DUCK AND COVER

Duck and Cover #1-4 – Etats-Unis – 2024
Genre : Survival, Horreur
Dessinateur : Rafael Albuquerque
Scénariste : Scott Snyder
Nombre de pages : 128 pages
Éditeur : Delcourt
Date de sortie : 14 mai 2025
LE PITCH
Dans les années 1950, la menace nucléaire nourrit les peurs issues de la guerre froide. On enseigne aux élèves de se cacher sous leur bureau en cas d’attaque (« duck and cover » en anglais). Mais quand une bombe atomique détruit bel et bien les États-Unis en 1955, seuls ceux qui ont suivi ces consignes sont épargnés. Ces adolescents doivent désormais tenter de survivre dans une Amérique post-apocalyptique, étrange et sauvage…
Comme une bombe
Entre deux épisodes d’Absolute Batman, Scott Snyder continue de s’amuser en toute liberté grâce à son label Best Jackett Press, et invite ses meilleurs potes dessinateurs à la fête. Après Franscesco Francavilla (La Nuit de la goule), Dan Panosian (Canary) ou Francis Manapul (Clear), il était effectivement temps de marquer les retrouvailles avec Rafael Albuquerque, collaborateur indispensable d’American Vampire.
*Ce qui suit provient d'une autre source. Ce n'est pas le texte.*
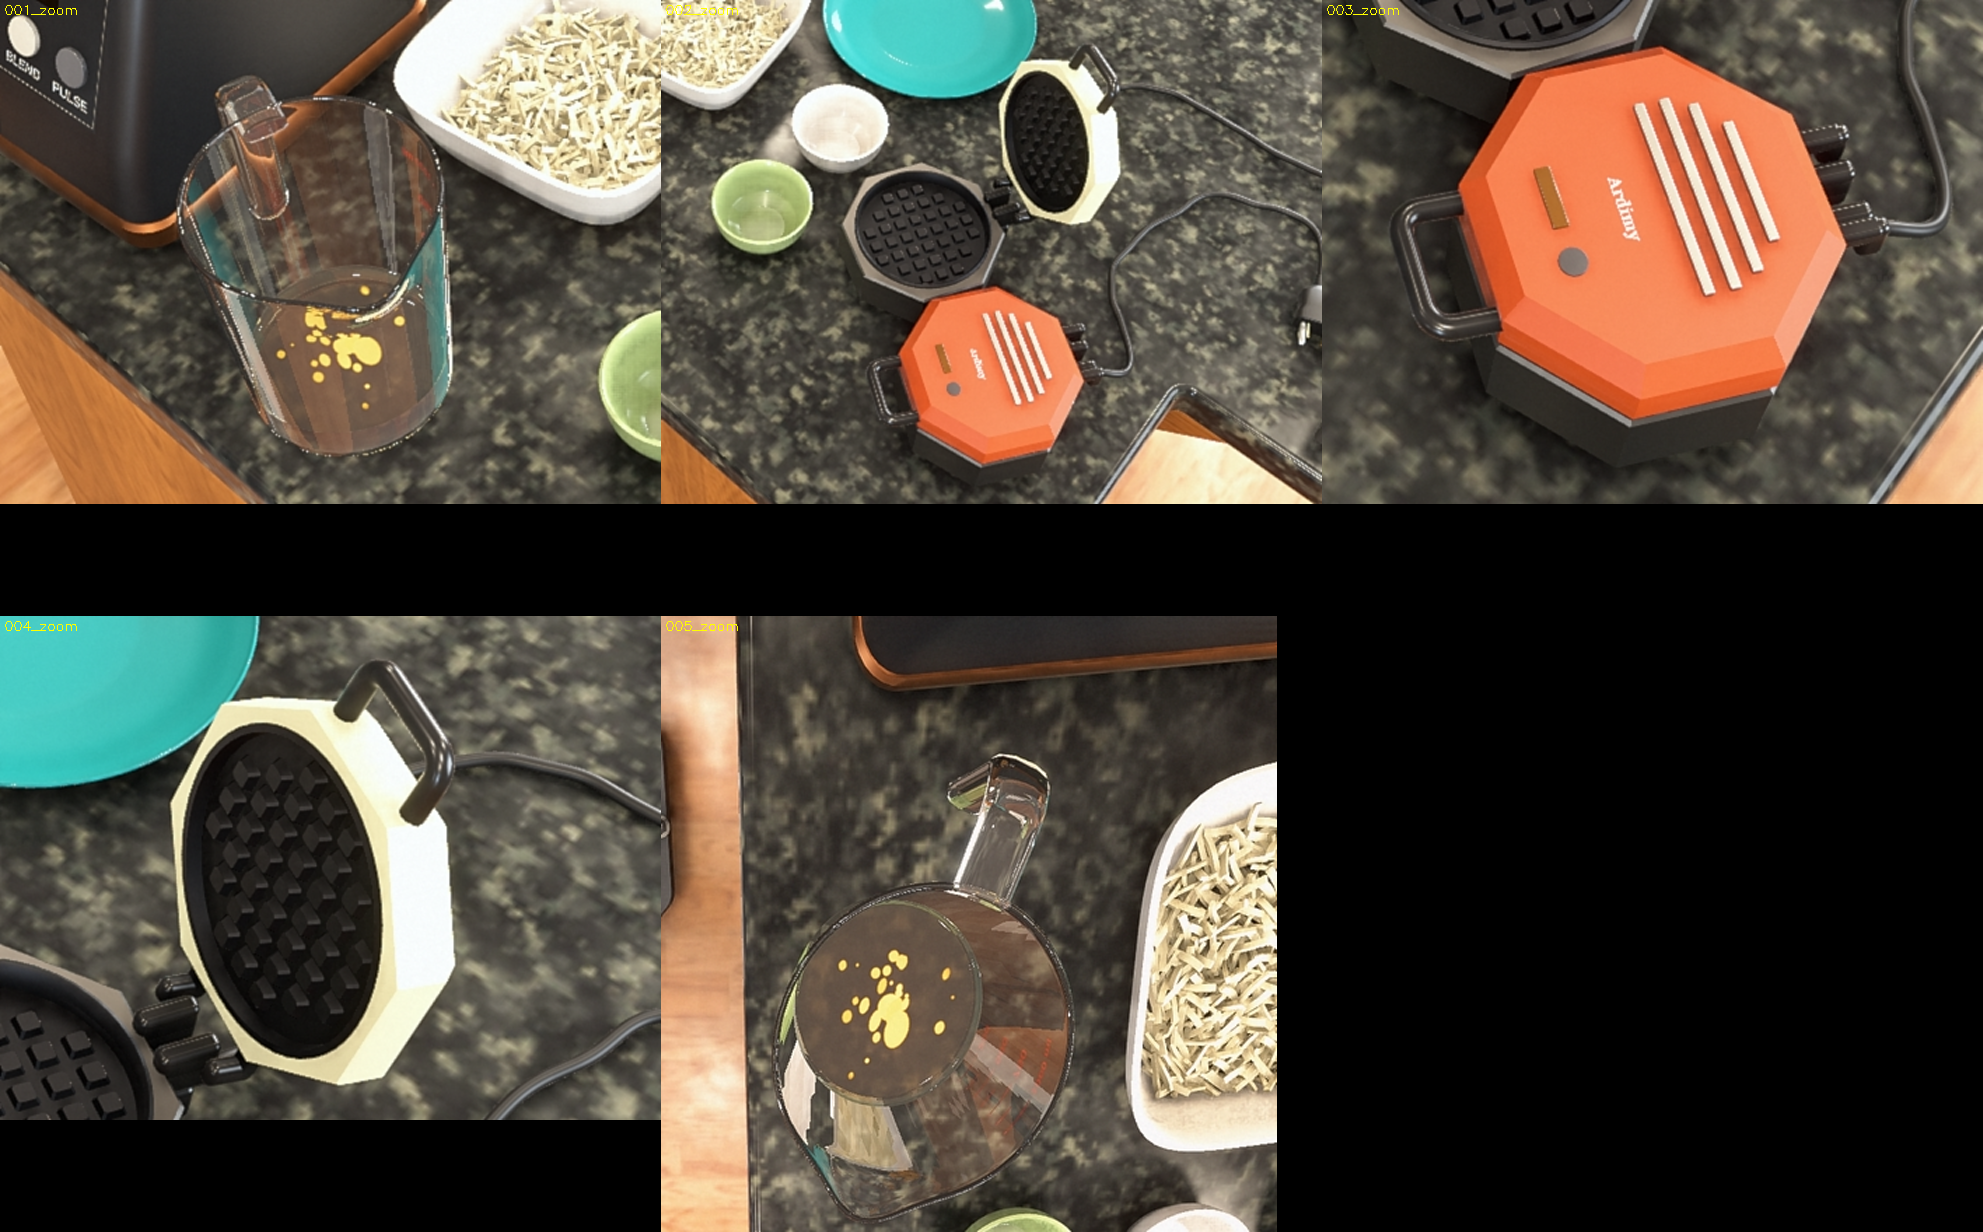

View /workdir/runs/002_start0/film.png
Le terme Duck and Cover provient des anciens films institutionnels diffusés dans les écoles américaines durant la Guerre Froide. Des films dans lesquels une mascotte tortue expliquait comment il fallait plonger (duck) et se protéger (cover) sous le bureau de la classe. Ridicule mais censé être rassurant, cet élément de propagande est le point de départ de cette nouvelle série signée Scott Snyder qui, a la manière de L’Aube Rouge, pousse le levier du récit paranoïaque et en fait sa réalité. Cependant pas de collusion rouge ici mais un mélange abusé de toutes les menaces qui habitaient les récits et les films de science-fiction de l’époque : quelques tripodes échappés de La Guerre des mondes, des insectes géants entre Them ! et les kaiju japonais, une machine à tête humaine comme dans Mars Attacks, des références à Roswell et quelques effluves lovecraftiennes… Sacré melting pot qui vise nettement la ligne de la série B, avec quelques touches de la Z. Ridicule ou effrayante, cette invasion n’a cependant laissé en vie et en liberté (ils étaient cachés sous leur bureau justement) qu’un groupe d’ado qui, comme dans The Breakfast Club, étaient collé pour la journée dans une annexe du lycée. Il ne faut donc certainement pas prendre Duck and Cover totalement au sérieux et cette petite histoire de survival et de résistance affirme sans problème son statut de gros délire nostalgique, d’hommage SF à tous les étages.
Le monde d’après
Artiste des plus doués, précis et élégants, Rafael Albuquerque accompagne le tout à la perfection, modernisant quelque peu les designs kitchs, renforçant les sensations de danger et le dynamisme des scènes d’action ou les visions apocalyptique. Il sait aussi parfaitement caractériser la petite troupe de personnages, adolescents en marge dans cette Amérique des 50’s avec le jeune black qui rêve de devenir réalisateur façon Spielberg, le pote asiatique, le quarterback qui fait son coming-out, la jolie blonde qui s’avère fille d’espion russe et la rebelle, membre d’un gang de casse-couilles locaux, ostracisée pour avoir été obligée d’avorter. Des personnages certes un peu trop schématiques, mais bien sympathiques, et forcément un peu torturés, qui donnent une saveur supplémentaire à ce blockbuster fun, dont l’aspect fantasmatique, la structure presque de fable métaphorique, aboutit à une allégorie régulièrement assez juste sur l’adolescence et l’affirmation de soi… d’autant plus pertinente dans le carcant idéologique de l’époque. Snyder vise souvent juste mais, on le sait, peut se montrer aussi un peu lourd. Comme souvent l’écriture manque d’un peu de légèreté à force de tout vouloir clarifier et expliciter et la structure même en quatre chapitres seulement semble un peu contrainte. Le premier fascicule prend ainsi largement son temps pour entrer dans le vif du sujet et développer des éléments qui ne seront finalement pas toujours mener à leur terme, ou de manière un peu hâtive.
Une nouvelle proposition plutôt originale de la part de Scott Snyder et Rafael Albuquerque, fourmillant de bonnes idées et de concepts aussi délirants que cool. Duck and Cover capture très efficacement tout l’imaginaire parano de la Guerre Froide pour en explorer l’impact direct sur les gosses de l’époque. Ce n’est pas toujours des plus subtiles et la voix of ne sert pas à grand-chose (une constante chez Snyder), mais on n’a clairement pas le temps de s’ennuyer.